UK regulators must endorse a single digital interpretation of European Market Infrastructure Regulation (EMIR) reporting rules if the digital regulatory reporting (DRR) work underway with industry collaborators is to succeed. The private sector has engaged and done much of the heavy lifting to prove digital regulatory reporting works for all kinds of business models, said PJ Di Giammarino, chief executive of JWG IT, a regulatory think-tank.
“Now the industry is looking for the regulators to be at table to help operationalise it. That means they need a commonly agreed mechanism to “bless the code” and confirm the digital version of reporting rules is the right way to interpret the requirements. This will be a giant step forward from the Excel-based best practice tables and lead to far higher quality outcomes at a far lower price point,” he said.
Firms rely on their own or trade associations’ rule interpretations, which contributes to data quality issues and low EMIR matching and pairing rates. A group of 19 sell- and buy-side firms alongside another 19 infrastructure providers and consultants, four trade associations and the Bank of England and the Financial Conduct Authority (FCA) recently launched the UK EMIR DRR project. The group’s aim is to draft and encode a single interpretation of EMIR reporting requirements.
It continues on work the regulators and the International Swaps and Derivatives Association completed last year using its Common Domain Model, a standard digital representation of events and actions that occur during the life of a derivatives trade.

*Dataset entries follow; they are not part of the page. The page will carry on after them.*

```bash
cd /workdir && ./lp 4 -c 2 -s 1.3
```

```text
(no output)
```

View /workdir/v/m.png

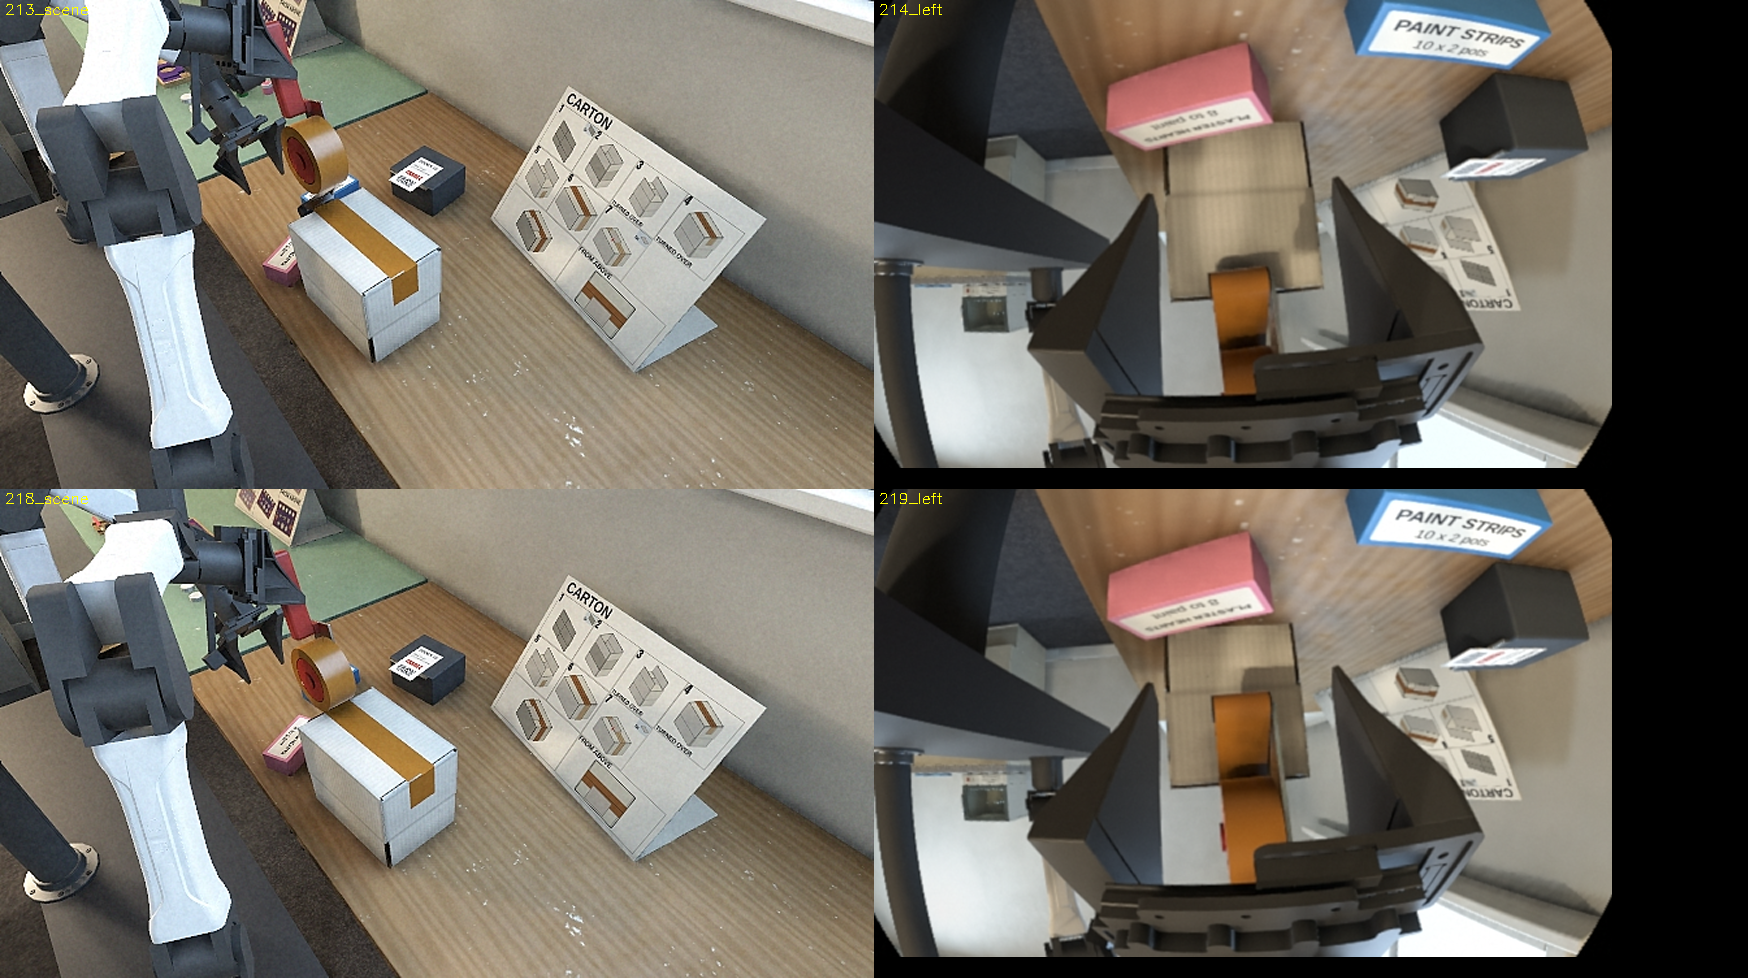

“If we are able to agree a path forward for both UK and European versions of EMIR, the sector will have legal interpretation in an artefact that can be relied upon. Collaboration of this type is common in the industry and sectors are well versed in establishing common protocols in a governed model – the FIX protocols are an excellent example. The real innovation here is the digital artefact which can be relied upon by senior management as an industry practice in the courts of law,” Di Giammarino said.
Having the Bank and the FCA adopt the digital rules formally, however, will be key to this project’s success. “Down the line, the courts will have no choice but to recognise this kind of digital work globally – or industry practices will remain confused and data quality will remain spotty and unable to meet the obligations laid out in the legal obligations” he said.
Once the code is ready, it alongside the ISDA CDM could be operationalised in different ways — extracted from a central counterparty clearing house (CCP), extracted by regulators —potentially changing reporting processes entirely. Some of these could disrupt the cottage industry that has emerged to help firms comply with a variety of regulatory reporting requirements.
“It comes back to that push versus pull question. Do you just push data to the regulator, or do you let them have access to a set of data fields and let them query it as they like? Once you’ve got the mechanism for identifying the data and all the data you’re asking for tied down into a clear structure then how you evolve that is up for grabs. You’re just putting the [IT] architecture and mechanism in place to support it,” said Tej Patel, partner and regulatory practice lead at Capco in London.
The DRR approach once fully tested and implemented for EMIR can be applied to the Markets in Financial Instruments Directive II (MiFID II), the Securities Financing Transactions Regulation ( SFTR) and many others.
DRR could also change the way future reporting requirements are formulated potentially reducing the need for complex implementations. It is a chance for the regulators and the regulated to change the conversation about satisfying information needs and ultimately eliminating the need for so many new reporting requirements.
“If the regulator had a dialogue with industry and as a policy maker said ‘I’m deficient in this data to execute my mandate of controlling and the monitoring the market to protect investors’ with that dialogue they could say what’s missing and the industry might then recognise that as a true gap and provide what’s needed. Or industry might say, actually, this data is already available, this is where you can find it. That dialogue would lead to a more proactive process and discussion about how or what is the best way to achieve a new data requirement,” Patel said.
Commission readying similar project
The European Commission earlier this year circulated a call for tender to develop, as a proof-of-concept, a machine readable and executable representation of reporting requirements specified in the revised EMIR Level 1 legislation and relevant Level 2 legislation. The project would also assess what efficiencies machine readable and executable reporting (MRER) could bring to the effective and efficient development of reporting requirements and reduce the reporting burden for reporting entities.
“It is a such a fundamental thing we need to do from an industry perspective, to move away from the fragmented process that is currently regulatory compliance. If you do not have industry, regulators, vendors and other partners involved it could become a theoretical exercise that potentially doesn’t go very far. [The commission project] uses the EMIR refit as a proof of concept and the Commission could prove out machine readables as the way forward,” Patel said.
The European Banking Authority (EBA) just launched a cost of compliance study with the aim of potentially reducing costs for small and non-complex banks by 10-20%. The EBA said its study formed an important part of its work to introduce proportionality in the supervisory requirements imposed on banks in the European Union and the European Economic Area (EEA).